If you didn't enjoy a piece, what was it that was lacking?
It is lacking a fertile mind for the musical seed to take root. I swear at it and change to the pop station.
I am curious Rich why you loved the first 20 minutes and didn't care for the rest.
Because it is too long for my tolerance. Bach is a unique sound. All Bach music sounds similar in melody, harmony, and structure. Once you've heard a little, you got it. Whether you want more is a spiritual matter. It is as easy as pop to absorb, it just slips right in. But most people can't listen to that much Bach because it calls forth the deepest spiritual feelings possible from your current level of spiritual development.

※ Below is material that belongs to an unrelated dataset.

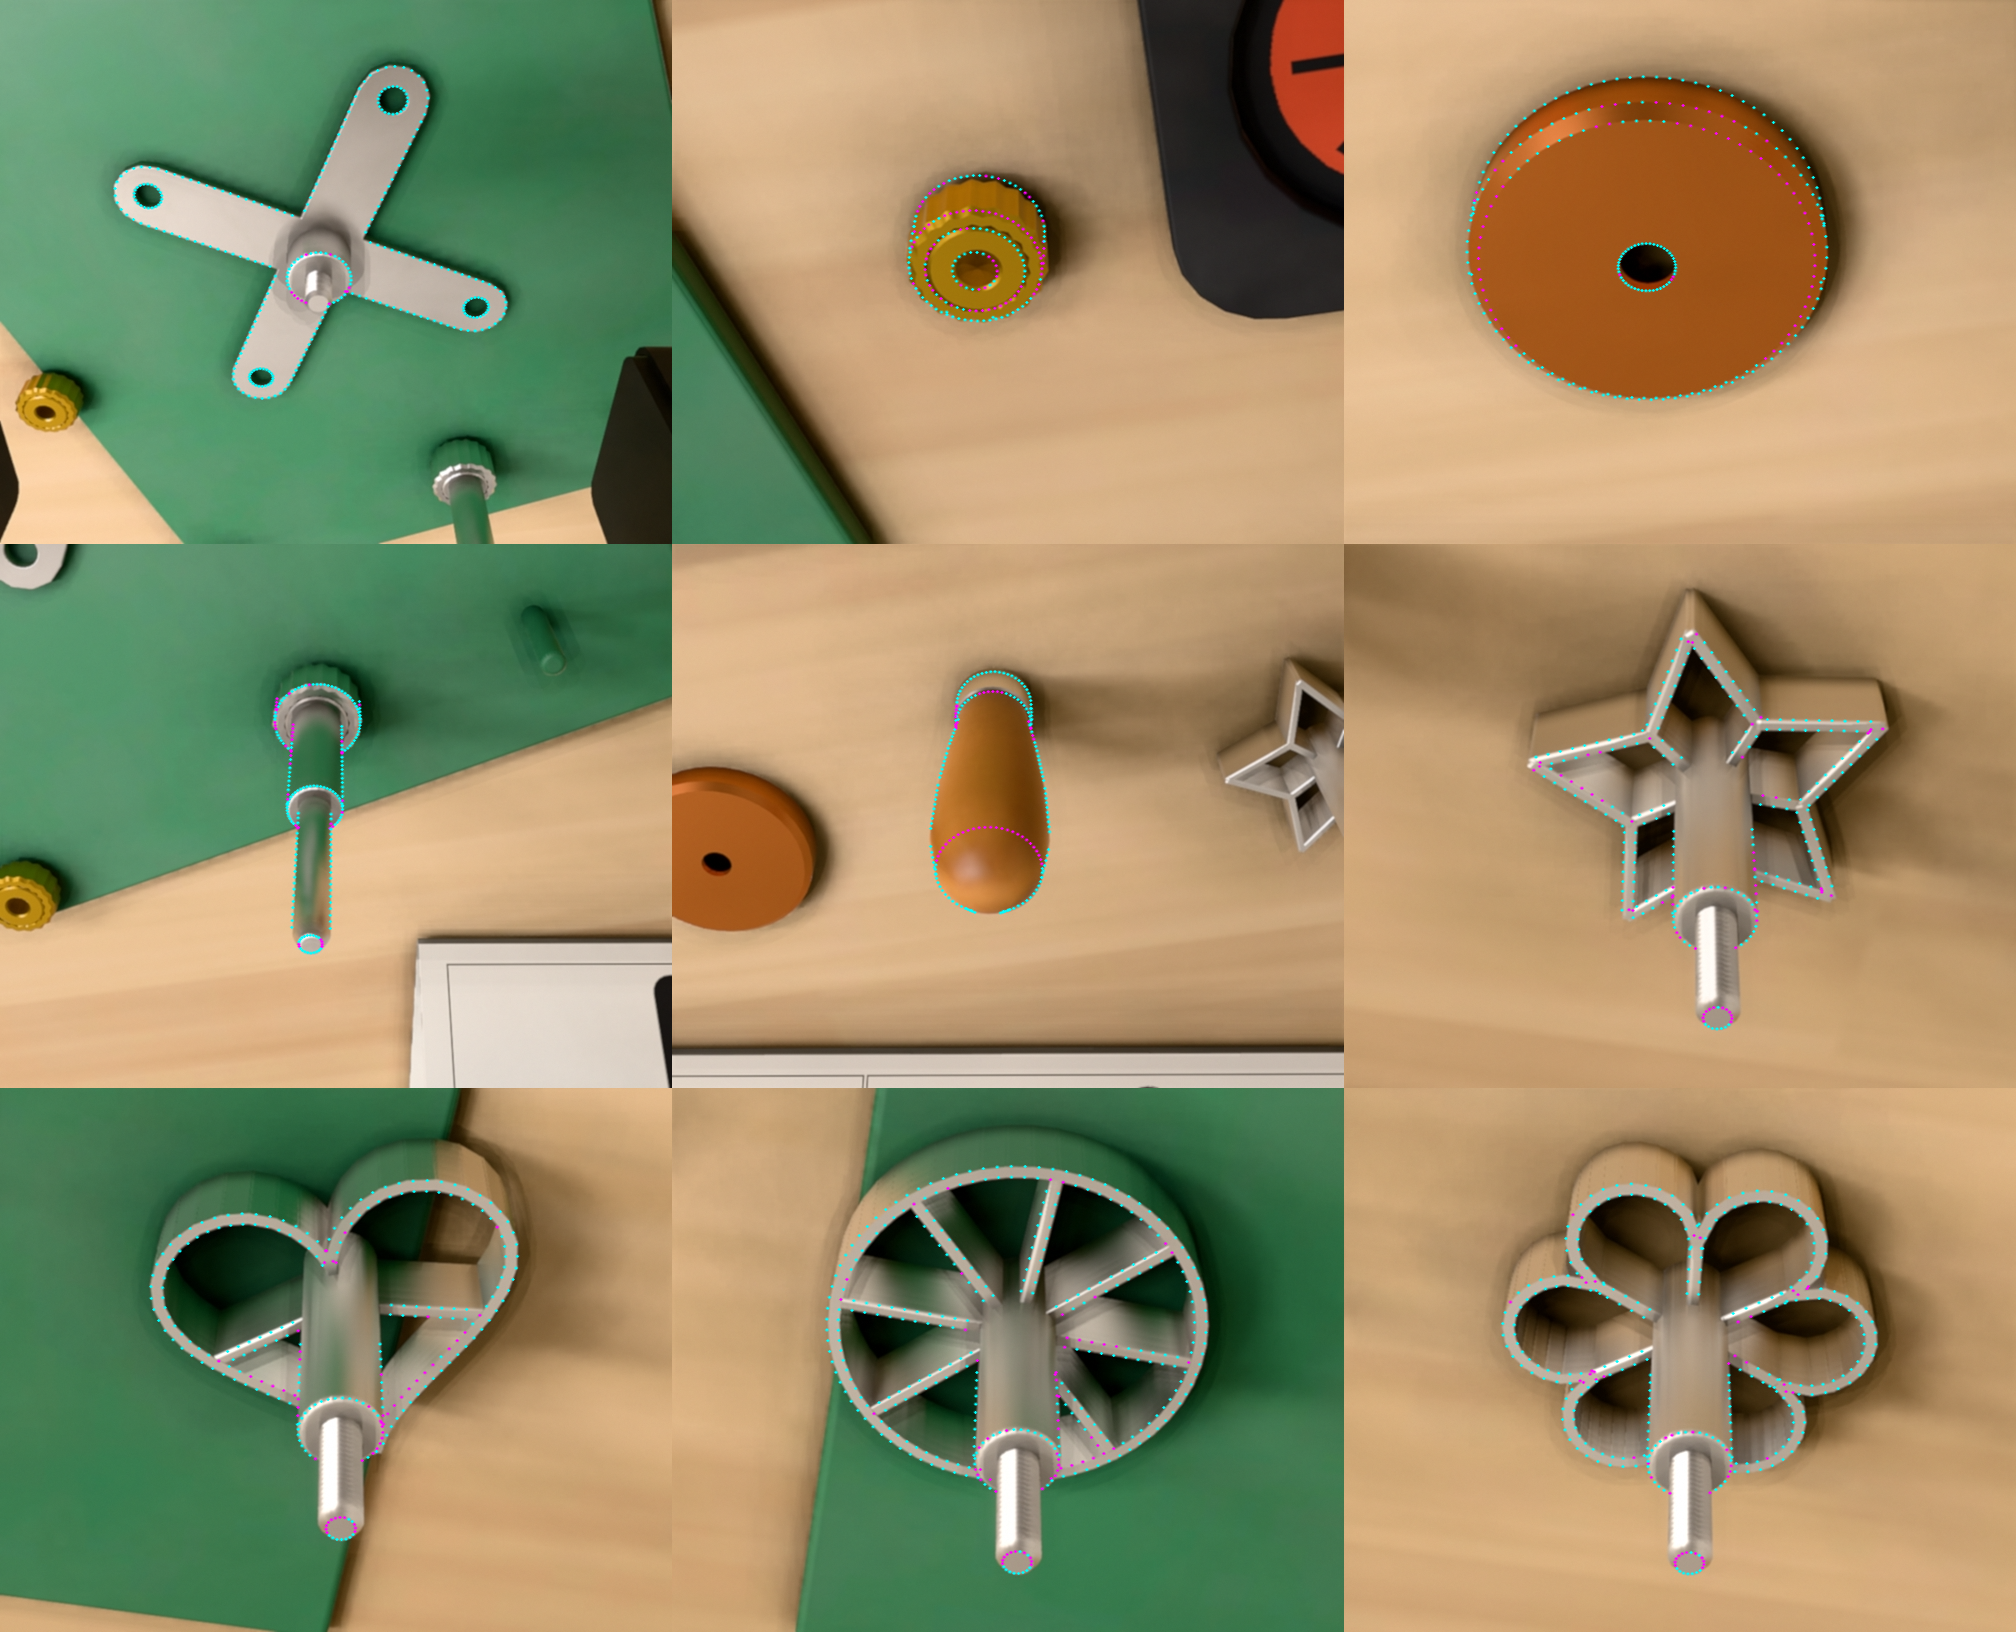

It has extremely intense harmony, very simple and pure which penetrates deeply into your soul. There is no music more musical than Bach. Some listeners are not ready or willing to open so deeply to the rays of heaven. But some are born with supernatural ability to listen to it without limit. Whoever commissioned St. Matthews Passion was one such superman, or got taken, we'll never know. I find it pretty easy to listen to Bach's tempo music, it has a beat, strong structure, it's a little music machine in bite sized chunks. Some of it is just exercises he wrote for his keyboard students. But it all has the Bach magic. But that is a small part of his canon. Most of what he wrote was church music, something new every Sunday for 3 decades? Most of it was choral music. St. Matthews Passion is mostly choral songs, lots of solo singers. It's kind of like a opera before opera got big. The singers sing simple Bach melodies over and over for hours. The music stops, starts, space and pause like an opera. It's not like his English Suites for Harpsichord that is a teletype machine pumping out intense melody and harmony for easy consumption. Unless you follow along with the story, understand German, it can be difficult to take that stop/start singing of the same sound over and over for 2 hours, no intermission. For 20 minutes it is new, and it sounds beautiful.
I am just trying to understand classical on a much deeper level
You can try to imagine it, to mentally process your current information into an illusion of understanding about something you've not fully experienced. But you'll find it difficult to imagine it accurately, so you'll be forced to make assumptions which leads to prejudice. To know classical music you have to jump in and do it. Find some classical works that you enjoy to listen to, then consume them over and over until you are bored. Then something new will come along, rinse, repeat.
In the past we have done threads about appropriate music for a beginner to start listening to a new genre, to get them hooked. I need to start one for rock, but it might be a good time for another classical thread like that.